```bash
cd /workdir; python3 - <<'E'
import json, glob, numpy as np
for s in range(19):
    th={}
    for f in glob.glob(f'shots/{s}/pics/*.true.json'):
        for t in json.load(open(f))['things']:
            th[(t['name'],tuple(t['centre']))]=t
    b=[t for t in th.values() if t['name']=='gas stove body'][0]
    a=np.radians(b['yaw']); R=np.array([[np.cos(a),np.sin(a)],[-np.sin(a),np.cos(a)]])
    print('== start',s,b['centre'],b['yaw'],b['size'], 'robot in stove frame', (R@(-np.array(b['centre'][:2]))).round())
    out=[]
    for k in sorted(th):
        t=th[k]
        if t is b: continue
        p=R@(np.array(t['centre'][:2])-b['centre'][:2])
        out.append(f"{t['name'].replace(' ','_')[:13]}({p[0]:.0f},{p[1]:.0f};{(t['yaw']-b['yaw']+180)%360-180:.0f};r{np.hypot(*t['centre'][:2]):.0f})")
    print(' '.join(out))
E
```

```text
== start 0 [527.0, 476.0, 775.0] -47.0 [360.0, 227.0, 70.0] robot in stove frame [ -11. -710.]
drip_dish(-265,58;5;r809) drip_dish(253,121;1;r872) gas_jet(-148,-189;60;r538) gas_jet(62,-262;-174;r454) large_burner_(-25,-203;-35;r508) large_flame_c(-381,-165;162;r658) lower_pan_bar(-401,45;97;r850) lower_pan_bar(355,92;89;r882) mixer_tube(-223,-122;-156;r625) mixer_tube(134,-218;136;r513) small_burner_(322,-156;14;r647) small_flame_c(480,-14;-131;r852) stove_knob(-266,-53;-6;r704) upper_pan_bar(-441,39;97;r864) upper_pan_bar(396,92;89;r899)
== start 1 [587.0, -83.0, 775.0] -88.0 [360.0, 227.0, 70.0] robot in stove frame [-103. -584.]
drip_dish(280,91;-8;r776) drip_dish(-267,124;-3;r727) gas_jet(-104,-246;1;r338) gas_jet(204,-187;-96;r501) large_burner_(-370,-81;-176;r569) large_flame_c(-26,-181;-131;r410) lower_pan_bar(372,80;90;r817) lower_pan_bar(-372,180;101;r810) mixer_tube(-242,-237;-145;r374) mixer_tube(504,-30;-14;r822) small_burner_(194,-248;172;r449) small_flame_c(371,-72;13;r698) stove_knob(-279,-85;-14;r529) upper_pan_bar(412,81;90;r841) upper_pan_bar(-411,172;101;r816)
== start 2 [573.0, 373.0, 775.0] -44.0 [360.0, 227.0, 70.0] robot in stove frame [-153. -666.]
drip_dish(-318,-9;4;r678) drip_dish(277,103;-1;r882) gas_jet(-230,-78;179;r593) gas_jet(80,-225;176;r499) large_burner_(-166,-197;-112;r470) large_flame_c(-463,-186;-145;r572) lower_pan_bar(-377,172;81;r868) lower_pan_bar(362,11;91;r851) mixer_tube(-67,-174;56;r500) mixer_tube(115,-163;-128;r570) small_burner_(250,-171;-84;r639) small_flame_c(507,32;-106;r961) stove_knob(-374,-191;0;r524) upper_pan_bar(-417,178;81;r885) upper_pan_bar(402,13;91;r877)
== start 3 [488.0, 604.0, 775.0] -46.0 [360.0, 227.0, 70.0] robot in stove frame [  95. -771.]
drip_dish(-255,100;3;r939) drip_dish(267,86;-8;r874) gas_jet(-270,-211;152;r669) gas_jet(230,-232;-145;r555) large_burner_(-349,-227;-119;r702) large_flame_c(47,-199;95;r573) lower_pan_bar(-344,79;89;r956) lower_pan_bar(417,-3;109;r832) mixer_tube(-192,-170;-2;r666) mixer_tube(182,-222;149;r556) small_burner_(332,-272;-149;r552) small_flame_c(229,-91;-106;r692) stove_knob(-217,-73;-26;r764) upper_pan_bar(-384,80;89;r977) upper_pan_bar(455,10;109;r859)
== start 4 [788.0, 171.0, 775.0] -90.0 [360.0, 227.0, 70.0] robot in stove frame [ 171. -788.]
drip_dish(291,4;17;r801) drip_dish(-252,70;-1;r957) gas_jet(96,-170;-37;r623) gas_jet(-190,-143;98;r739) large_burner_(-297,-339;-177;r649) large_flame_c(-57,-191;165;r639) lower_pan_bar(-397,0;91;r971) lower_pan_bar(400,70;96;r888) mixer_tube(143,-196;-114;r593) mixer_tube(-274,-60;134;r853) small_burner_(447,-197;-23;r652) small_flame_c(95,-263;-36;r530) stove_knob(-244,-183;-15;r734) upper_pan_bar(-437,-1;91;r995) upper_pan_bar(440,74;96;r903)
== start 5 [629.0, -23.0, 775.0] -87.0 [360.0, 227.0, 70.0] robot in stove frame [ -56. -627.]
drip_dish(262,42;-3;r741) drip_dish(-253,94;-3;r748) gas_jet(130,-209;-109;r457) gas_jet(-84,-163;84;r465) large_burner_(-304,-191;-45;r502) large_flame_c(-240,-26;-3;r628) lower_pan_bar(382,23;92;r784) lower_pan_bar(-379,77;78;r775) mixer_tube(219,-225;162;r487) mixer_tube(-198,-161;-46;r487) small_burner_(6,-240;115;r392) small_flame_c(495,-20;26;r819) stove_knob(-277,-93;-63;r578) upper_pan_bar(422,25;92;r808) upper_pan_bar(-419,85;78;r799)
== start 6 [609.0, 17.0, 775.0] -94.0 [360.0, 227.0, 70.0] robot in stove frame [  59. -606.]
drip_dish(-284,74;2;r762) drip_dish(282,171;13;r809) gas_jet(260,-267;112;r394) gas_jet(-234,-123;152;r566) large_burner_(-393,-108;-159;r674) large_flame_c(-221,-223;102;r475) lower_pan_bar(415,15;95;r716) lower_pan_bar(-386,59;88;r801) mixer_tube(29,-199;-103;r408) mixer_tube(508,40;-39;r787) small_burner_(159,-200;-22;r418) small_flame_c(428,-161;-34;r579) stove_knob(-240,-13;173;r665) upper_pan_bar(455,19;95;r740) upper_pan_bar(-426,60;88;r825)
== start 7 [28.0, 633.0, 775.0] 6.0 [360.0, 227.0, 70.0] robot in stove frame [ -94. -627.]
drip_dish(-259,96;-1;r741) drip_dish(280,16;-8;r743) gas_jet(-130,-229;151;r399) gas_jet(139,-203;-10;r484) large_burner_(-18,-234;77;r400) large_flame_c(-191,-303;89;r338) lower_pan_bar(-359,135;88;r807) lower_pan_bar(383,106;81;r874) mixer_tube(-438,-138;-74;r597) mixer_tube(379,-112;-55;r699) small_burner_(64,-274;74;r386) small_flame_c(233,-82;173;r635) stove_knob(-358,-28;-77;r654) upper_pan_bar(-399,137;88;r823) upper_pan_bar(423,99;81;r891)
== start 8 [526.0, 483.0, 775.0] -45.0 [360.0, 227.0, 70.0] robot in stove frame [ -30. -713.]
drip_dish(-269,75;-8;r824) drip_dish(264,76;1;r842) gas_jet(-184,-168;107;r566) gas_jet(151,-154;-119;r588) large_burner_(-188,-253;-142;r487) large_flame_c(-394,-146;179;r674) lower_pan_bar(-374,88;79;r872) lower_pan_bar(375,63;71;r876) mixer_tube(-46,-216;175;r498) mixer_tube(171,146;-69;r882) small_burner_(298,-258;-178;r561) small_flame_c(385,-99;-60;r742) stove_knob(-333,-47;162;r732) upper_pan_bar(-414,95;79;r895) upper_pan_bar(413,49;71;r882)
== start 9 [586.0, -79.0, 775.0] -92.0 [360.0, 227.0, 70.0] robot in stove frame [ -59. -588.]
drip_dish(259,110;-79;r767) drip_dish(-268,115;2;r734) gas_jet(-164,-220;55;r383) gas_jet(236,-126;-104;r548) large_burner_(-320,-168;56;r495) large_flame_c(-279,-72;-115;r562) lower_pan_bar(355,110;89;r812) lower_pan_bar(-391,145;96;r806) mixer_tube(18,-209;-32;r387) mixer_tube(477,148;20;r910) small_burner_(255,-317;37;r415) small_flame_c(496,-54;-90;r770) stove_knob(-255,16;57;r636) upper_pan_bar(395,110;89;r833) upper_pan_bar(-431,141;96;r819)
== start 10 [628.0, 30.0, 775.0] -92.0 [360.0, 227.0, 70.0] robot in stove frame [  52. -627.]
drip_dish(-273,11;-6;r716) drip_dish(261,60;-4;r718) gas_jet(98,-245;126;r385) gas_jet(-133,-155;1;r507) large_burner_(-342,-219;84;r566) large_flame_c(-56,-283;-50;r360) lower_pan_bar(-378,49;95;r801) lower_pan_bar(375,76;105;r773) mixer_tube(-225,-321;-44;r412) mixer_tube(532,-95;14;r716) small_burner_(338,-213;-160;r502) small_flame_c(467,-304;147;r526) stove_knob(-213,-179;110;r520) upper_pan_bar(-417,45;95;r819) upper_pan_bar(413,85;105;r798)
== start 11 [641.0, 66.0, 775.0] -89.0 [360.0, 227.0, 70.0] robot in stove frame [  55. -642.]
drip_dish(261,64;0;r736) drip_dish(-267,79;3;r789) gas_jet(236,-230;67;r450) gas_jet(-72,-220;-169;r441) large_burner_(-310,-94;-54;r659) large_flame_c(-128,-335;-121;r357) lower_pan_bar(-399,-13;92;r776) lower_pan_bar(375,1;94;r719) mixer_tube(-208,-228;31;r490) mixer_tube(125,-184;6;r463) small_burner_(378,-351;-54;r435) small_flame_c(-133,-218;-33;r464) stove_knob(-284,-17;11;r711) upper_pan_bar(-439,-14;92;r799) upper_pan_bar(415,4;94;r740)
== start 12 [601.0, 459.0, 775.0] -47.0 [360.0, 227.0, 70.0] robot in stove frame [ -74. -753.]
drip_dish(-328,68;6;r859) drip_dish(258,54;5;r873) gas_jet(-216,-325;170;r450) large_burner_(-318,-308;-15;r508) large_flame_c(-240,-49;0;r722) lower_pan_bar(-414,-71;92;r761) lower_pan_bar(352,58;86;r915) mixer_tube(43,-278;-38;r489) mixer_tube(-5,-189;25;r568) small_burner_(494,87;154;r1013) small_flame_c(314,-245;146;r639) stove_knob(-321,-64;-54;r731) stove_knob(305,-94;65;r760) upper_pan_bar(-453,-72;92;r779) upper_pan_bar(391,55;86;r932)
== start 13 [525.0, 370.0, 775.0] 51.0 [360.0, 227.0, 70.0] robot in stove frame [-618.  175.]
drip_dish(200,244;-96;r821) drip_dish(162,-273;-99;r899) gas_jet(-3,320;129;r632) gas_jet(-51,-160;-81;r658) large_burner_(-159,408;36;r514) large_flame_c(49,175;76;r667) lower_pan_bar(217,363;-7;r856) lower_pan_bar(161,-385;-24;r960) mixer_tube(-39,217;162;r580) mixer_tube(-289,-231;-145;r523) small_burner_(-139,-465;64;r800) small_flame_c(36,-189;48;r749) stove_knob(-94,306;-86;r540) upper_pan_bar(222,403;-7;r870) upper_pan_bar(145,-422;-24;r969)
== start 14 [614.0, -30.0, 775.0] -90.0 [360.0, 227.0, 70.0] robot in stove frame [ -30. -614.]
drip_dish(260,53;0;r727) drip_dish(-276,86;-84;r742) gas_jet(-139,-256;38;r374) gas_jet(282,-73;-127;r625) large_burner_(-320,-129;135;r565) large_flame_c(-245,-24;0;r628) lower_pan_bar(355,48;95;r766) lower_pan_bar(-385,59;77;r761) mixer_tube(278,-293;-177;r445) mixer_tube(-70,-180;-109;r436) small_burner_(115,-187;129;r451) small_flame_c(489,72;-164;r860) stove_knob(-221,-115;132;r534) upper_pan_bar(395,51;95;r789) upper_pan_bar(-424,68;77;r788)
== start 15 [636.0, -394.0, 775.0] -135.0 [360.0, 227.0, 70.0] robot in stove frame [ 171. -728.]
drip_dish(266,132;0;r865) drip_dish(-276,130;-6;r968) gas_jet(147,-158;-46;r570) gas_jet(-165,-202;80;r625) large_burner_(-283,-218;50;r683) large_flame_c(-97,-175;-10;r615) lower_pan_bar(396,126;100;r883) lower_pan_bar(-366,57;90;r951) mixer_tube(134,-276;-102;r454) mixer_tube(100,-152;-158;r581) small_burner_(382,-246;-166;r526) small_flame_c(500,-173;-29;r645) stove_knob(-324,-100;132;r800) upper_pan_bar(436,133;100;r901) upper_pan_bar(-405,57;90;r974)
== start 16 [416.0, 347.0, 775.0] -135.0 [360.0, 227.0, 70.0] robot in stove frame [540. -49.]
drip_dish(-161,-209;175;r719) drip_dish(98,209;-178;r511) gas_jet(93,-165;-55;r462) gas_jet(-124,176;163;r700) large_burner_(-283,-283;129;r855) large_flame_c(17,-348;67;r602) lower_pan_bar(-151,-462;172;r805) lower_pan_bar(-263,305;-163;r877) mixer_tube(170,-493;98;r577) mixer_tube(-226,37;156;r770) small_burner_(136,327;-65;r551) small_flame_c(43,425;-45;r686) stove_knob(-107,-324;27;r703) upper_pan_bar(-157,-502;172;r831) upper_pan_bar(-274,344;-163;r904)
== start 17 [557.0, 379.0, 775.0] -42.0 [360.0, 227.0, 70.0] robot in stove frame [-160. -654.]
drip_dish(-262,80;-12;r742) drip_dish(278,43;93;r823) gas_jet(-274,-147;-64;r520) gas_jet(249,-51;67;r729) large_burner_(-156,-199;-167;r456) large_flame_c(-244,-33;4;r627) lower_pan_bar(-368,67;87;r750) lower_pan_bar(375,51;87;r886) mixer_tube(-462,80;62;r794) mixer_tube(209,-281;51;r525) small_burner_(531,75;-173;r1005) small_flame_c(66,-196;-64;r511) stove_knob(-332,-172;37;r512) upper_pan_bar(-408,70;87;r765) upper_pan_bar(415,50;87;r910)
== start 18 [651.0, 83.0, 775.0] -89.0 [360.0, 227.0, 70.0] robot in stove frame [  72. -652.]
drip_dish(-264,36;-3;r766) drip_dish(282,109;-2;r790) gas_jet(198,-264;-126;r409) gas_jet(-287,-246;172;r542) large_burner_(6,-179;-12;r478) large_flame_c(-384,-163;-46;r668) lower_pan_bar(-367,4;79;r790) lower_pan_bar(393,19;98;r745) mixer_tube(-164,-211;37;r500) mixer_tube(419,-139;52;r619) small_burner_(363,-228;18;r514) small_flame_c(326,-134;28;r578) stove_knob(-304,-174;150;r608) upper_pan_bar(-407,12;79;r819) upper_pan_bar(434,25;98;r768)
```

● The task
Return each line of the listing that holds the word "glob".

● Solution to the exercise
import json, glob, numpy as np
    for f in glob.glob(f'shots/{s}/pics/*.true.json'):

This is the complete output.